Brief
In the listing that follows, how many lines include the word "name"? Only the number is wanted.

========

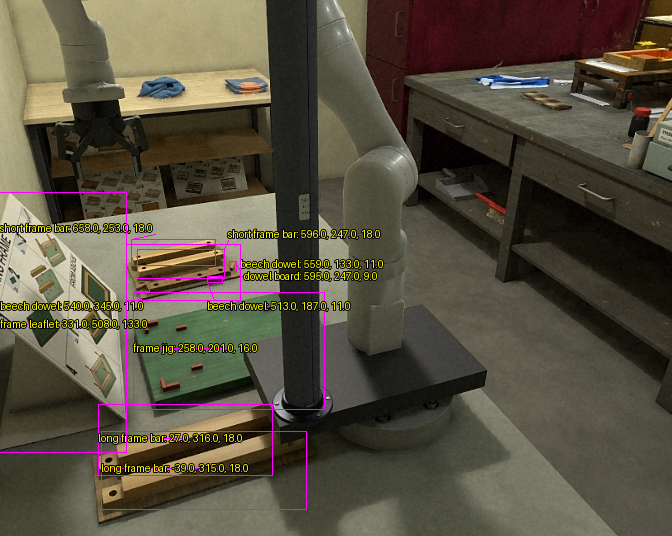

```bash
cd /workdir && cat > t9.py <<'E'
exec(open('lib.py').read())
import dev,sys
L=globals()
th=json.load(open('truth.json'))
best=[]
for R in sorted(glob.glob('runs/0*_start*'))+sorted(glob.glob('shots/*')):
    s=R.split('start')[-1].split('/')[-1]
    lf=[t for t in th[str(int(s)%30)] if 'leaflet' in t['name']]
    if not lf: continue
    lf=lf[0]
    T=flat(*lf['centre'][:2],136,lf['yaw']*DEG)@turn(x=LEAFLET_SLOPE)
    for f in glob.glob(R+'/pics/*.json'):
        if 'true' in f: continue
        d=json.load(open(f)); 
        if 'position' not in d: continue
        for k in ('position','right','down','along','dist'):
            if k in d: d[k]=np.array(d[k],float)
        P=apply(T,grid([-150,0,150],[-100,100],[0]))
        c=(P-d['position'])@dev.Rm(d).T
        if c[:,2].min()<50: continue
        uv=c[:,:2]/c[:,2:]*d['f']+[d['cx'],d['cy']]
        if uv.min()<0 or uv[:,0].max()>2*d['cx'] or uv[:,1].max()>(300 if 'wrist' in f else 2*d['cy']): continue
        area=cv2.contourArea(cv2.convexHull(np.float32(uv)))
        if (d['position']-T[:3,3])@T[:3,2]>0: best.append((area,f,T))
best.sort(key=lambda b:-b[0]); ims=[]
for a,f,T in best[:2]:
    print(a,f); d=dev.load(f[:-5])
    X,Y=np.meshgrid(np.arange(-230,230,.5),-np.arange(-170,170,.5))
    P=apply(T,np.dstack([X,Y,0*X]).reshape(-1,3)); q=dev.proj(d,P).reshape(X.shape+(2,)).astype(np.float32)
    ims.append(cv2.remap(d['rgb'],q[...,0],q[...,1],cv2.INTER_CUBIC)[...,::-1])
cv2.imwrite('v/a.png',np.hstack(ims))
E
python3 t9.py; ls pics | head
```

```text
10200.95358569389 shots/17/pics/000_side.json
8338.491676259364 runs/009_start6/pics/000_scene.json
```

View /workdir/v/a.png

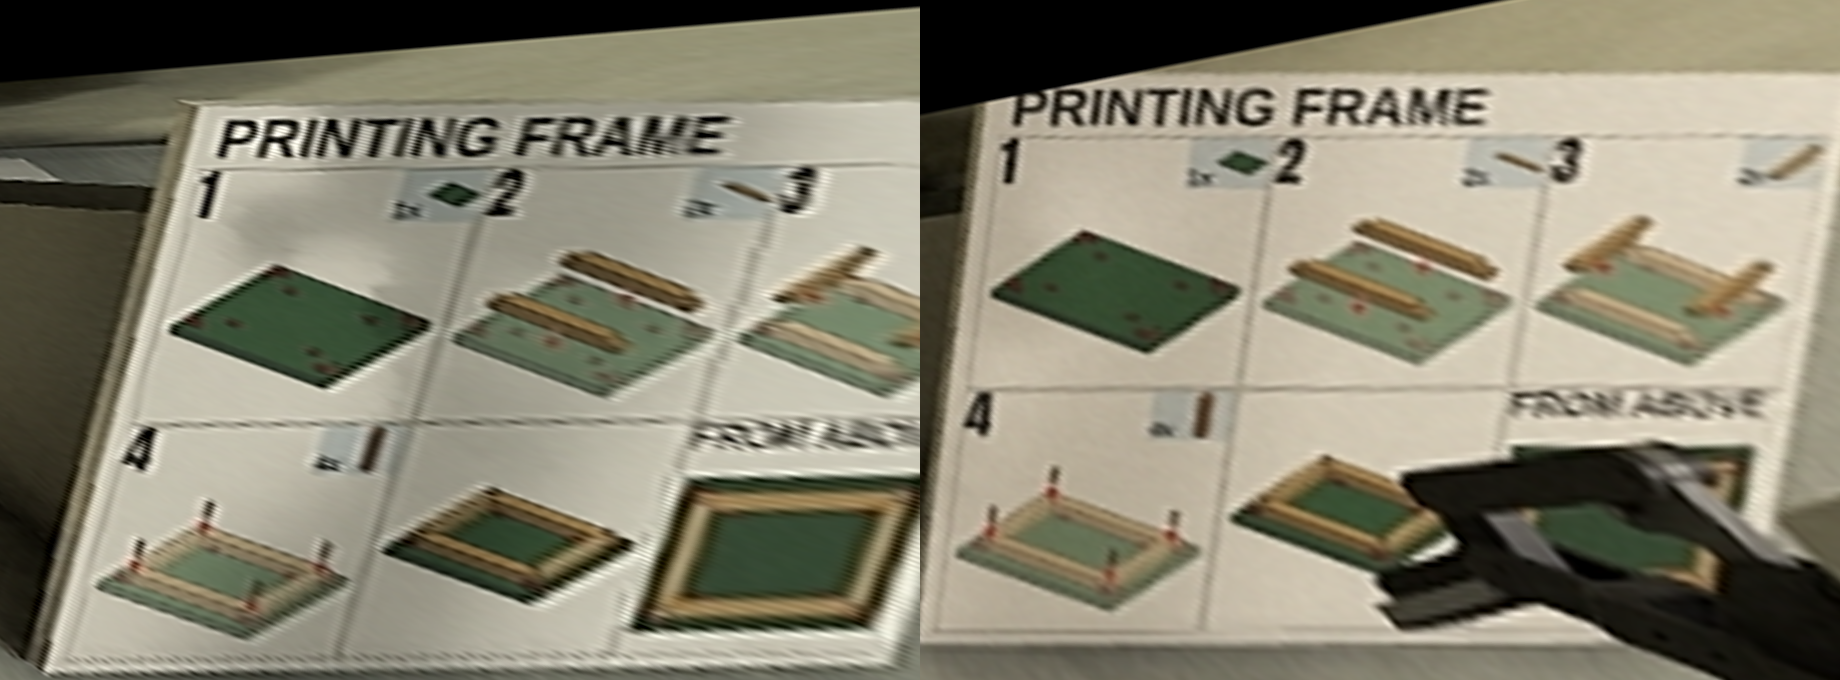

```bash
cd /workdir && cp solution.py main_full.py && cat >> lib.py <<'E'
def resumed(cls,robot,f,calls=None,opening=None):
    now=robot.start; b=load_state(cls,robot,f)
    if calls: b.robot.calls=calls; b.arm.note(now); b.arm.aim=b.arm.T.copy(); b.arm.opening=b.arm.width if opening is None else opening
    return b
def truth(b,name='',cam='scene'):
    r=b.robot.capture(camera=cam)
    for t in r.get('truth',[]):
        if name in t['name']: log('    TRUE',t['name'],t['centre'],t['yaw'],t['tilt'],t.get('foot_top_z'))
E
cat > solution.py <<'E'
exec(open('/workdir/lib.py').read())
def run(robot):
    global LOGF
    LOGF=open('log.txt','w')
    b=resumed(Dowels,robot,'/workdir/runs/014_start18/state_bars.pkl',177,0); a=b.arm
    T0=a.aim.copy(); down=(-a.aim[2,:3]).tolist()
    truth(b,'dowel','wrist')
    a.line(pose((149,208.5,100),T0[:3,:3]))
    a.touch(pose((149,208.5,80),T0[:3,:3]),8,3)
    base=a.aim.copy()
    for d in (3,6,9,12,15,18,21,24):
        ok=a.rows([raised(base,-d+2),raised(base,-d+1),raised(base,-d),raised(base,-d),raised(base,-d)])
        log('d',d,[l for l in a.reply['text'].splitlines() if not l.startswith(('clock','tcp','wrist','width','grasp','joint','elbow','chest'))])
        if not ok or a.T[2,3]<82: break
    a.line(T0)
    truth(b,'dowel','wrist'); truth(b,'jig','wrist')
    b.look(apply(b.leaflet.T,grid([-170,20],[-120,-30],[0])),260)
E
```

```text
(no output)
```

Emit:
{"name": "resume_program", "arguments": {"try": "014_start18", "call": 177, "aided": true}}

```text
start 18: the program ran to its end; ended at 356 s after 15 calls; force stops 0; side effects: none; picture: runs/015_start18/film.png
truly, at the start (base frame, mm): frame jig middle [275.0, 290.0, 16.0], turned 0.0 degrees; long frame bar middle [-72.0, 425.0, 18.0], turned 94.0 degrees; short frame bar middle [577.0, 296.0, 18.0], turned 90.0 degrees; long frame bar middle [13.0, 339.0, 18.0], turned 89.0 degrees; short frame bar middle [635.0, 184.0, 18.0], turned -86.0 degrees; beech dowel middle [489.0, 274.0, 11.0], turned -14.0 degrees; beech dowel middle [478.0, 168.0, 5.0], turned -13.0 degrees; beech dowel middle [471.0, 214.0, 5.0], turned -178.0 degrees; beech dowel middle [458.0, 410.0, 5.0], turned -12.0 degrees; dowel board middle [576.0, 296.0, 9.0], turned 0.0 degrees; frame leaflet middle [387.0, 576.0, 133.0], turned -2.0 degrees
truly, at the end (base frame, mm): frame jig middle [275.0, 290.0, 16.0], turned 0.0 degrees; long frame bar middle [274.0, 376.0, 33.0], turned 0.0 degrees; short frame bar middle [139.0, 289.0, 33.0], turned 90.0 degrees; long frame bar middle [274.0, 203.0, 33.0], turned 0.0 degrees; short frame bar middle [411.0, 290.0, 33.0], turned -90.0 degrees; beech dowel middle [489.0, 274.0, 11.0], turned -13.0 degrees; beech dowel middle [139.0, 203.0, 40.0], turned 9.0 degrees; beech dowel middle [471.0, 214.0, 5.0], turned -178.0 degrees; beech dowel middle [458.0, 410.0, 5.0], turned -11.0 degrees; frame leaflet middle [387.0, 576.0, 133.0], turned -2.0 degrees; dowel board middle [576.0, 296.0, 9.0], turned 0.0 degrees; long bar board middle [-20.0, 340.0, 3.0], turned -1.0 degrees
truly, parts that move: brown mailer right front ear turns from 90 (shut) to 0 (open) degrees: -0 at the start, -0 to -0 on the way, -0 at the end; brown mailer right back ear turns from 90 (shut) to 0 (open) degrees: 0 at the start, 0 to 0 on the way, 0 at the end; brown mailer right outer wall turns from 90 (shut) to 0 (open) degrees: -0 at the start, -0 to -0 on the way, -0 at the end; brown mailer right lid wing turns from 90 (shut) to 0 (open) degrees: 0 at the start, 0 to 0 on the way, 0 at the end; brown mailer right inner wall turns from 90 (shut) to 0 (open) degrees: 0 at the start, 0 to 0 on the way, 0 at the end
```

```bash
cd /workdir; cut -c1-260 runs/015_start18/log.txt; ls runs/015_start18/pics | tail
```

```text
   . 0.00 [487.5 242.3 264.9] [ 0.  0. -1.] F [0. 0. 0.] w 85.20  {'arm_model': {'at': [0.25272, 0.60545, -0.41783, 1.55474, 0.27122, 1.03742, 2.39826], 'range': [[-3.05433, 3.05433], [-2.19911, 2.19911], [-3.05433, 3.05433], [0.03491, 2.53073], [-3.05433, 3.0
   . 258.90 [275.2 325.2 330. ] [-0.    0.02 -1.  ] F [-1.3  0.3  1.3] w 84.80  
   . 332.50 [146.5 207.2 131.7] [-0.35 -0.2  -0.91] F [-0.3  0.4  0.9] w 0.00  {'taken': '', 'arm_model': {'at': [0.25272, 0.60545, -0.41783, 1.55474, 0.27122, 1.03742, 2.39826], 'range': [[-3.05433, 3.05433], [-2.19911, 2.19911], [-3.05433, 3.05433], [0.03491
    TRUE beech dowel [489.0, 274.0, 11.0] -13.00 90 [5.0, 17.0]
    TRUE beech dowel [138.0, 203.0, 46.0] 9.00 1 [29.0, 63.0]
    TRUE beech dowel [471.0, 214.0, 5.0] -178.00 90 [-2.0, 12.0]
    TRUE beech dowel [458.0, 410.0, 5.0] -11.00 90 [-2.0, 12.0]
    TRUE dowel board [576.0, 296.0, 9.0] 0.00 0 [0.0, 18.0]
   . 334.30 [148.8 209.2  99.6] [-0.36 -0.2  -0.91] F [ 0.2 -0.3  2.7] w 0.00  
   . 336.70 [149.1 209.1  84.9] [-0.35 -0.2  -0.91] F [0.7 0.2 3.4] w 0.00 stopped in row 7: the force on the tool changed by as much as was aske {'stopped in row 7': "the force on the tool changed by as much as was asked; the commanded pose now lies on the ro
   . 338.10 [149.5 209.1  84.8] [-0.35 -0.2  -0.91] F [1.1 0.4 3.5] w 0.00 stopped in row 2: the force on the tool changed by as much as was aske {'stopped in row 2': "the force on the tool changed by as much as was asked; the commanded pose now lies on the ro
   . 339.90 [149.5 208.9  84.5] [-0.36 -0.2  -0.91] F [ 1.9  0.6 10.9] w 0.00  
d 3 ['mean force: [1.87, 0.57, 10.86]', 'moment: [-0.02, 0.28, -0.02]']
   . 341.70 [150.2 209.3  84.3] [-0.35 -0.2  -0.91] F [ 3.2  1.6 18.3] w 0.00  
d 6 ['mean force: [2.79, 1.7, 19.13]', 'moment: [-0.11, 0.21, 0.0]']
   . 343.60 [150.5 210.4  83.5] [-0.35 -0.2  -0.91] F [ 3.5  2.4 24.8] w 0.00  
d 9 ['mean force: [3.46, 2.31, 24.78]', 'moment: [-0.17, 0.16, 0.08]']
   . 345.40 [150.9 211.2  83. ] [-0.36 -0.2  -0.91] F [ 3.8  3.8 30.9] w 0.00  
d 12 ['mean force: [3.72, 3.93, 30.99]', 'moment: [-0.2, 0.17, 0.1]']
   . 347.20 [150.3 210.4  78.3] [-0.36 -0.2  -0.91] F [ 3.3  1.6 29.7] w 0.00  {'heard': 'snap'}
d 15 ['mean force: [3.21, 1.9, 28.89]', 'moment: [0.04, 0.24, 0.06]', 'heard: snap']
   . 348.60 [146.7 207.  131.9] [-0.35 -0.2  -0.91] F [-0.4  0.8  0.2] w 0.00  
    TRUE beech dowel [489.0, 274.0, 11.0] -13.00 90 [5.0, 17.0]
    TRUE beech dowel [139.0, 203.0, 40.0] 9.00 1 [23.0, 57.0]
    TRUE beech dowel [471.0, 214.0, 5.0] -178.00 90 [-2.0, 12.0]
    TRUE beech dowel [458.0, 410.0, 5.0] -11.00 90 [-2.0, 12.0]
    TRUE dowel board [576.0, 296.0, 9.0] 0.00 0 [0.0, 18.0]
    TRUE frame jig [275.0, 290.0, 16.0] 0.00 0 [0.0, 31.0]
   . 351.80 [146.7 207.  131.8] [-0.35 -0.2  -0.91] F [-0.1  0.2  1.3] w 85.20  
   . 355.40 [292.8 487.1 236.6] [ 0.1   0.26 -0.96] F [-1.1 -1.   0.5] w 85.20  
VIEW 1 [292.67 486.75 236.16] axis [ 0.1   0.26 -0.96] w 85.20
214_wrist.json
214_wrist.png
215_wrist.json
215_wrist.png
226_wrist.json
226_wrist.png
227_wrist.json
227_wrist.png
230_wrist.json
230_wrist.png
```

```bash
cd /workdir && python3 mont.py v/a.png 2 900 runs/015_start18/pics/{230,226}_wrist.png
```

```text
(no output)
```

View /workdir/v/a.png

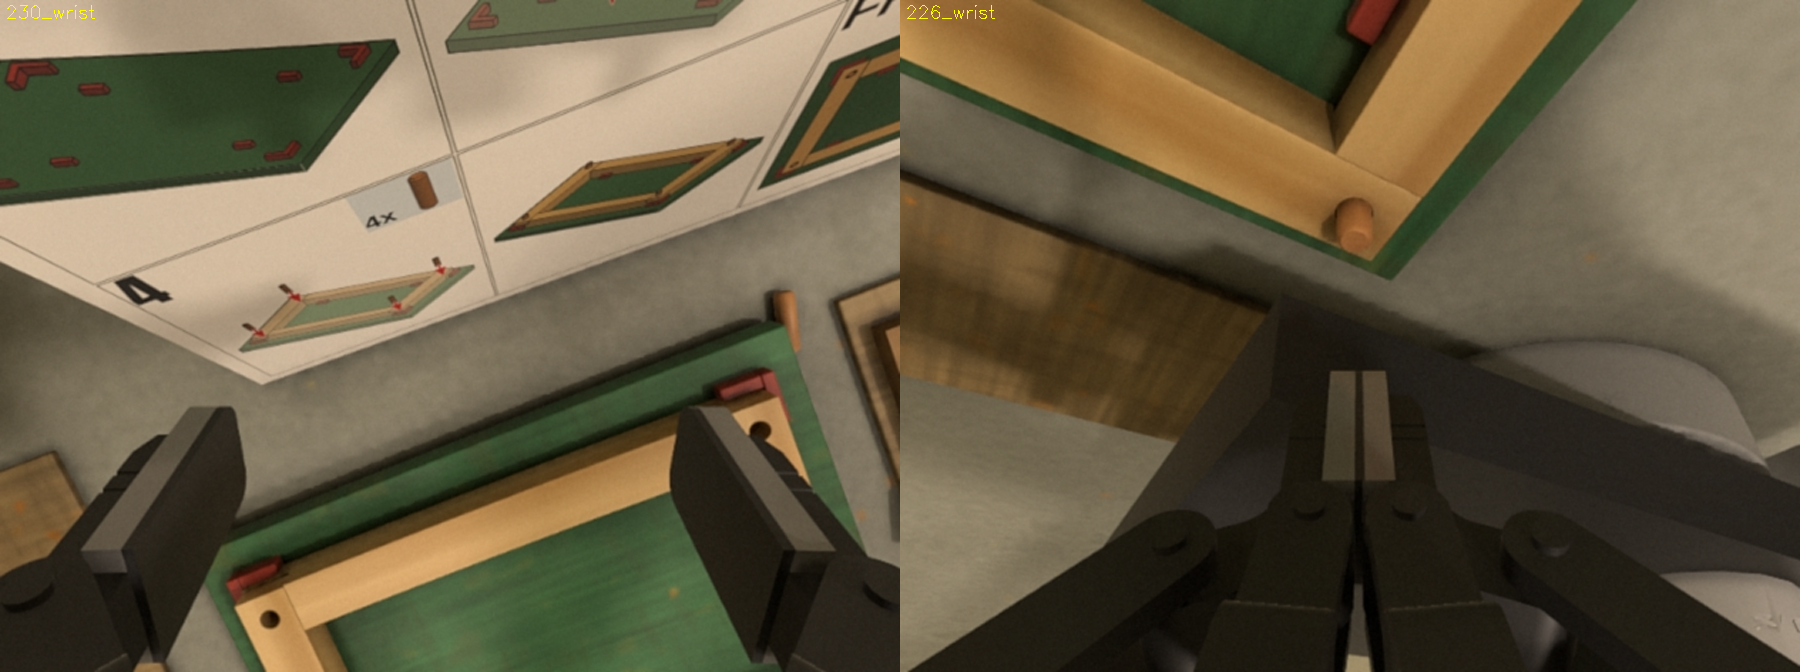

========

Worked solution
4